Thick filaments are bipolar polymers of myosin II molecules, with small amounts of accessory proteins (Craig & Woodhead, 2006). Myosin II has two identical heavy chains that together form a long, coiled-coil tail in their C-terminal halves, while each folds into a globular head in its N-terminal half; the two heads are flexibly attached to the tail and each is associated with two light chains (Fig. 2A). This molecular structure was first demonstrated by rotary shadowing EM (Fig. 2B) (Elliott & Offer, 1978; Lowey et al., 1969). The arrangement of myosin molecules assembled into thick filaments was revealed by negative staining, soon after the invention of this technique (Huxley, 1963): the coiled-coil tails associated tightly to form the filament backbone, while the heads lay on its surface, where they could interact with actin to generate filament sliding and force (Fig. 2C). The heads in these early filament images were disordered, whereas X-ray diffraction showed that in intact muscle they were actually ordered into helical or quasi-helical arrays (Huxley & Brown, 1967; Wray et al., 1975).
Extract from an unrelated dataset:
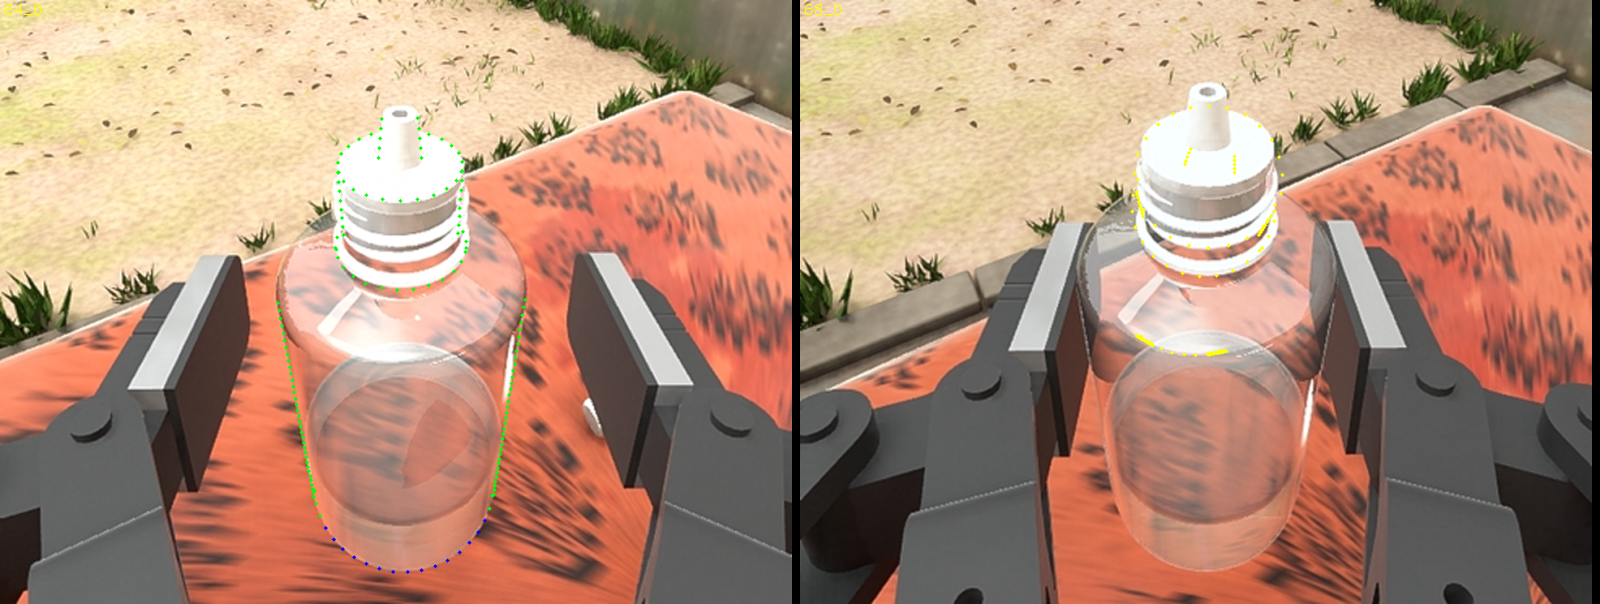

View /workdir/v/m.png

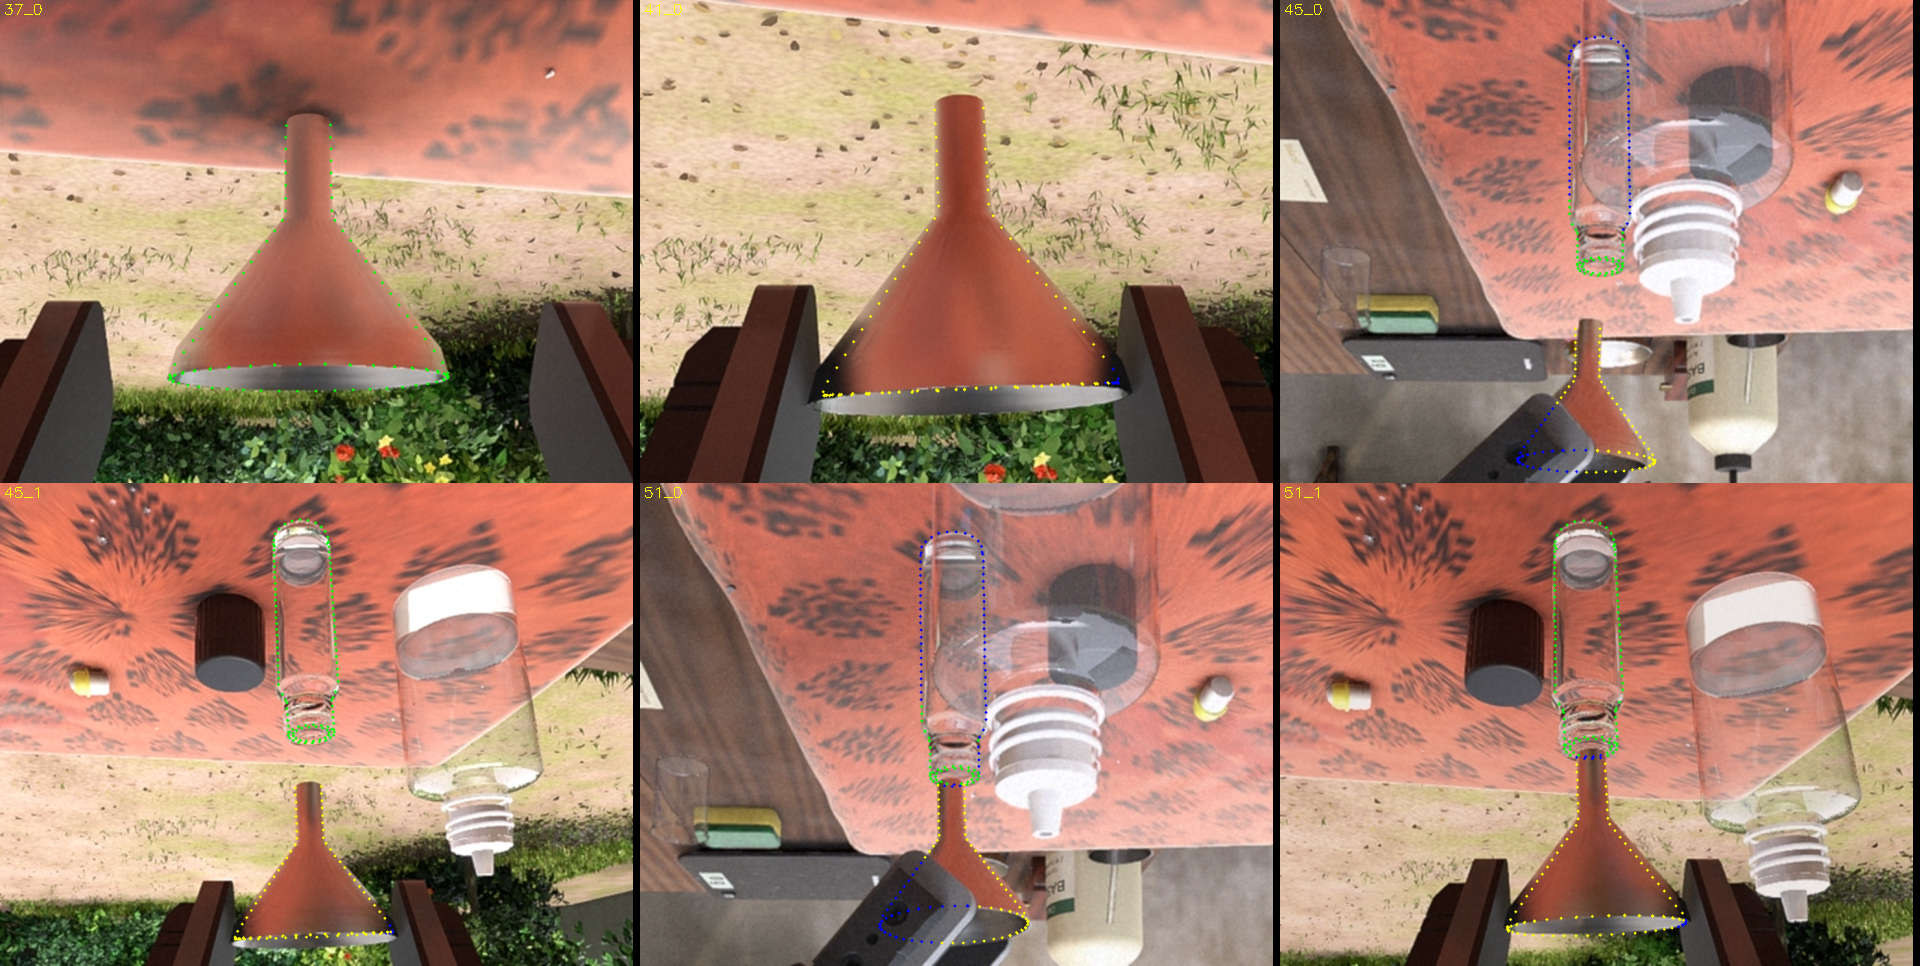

This discrepancy between EM and X-ray diffraction was a further demonstration that some macromolecular complexes are quite labile and easily disturbed during preparation for EM (for example by binding to a hydrophilic grid surface (Knight & Trinick, 1984)), as discussed above for tropomyosin. Myosin heads are designed to be mobile, as their primary function is to extend from the thick filament to actin and undergo a large conformational change (the power-stroke) that propels thin past thick filaments to produce contraction. This mobility is reflected in their flexible attachment to the tail. Unfortunately, this essential feature of myosin function leads to difficulties for EM preservation and thick filament 3D reconstruction, which requires ordered arrays.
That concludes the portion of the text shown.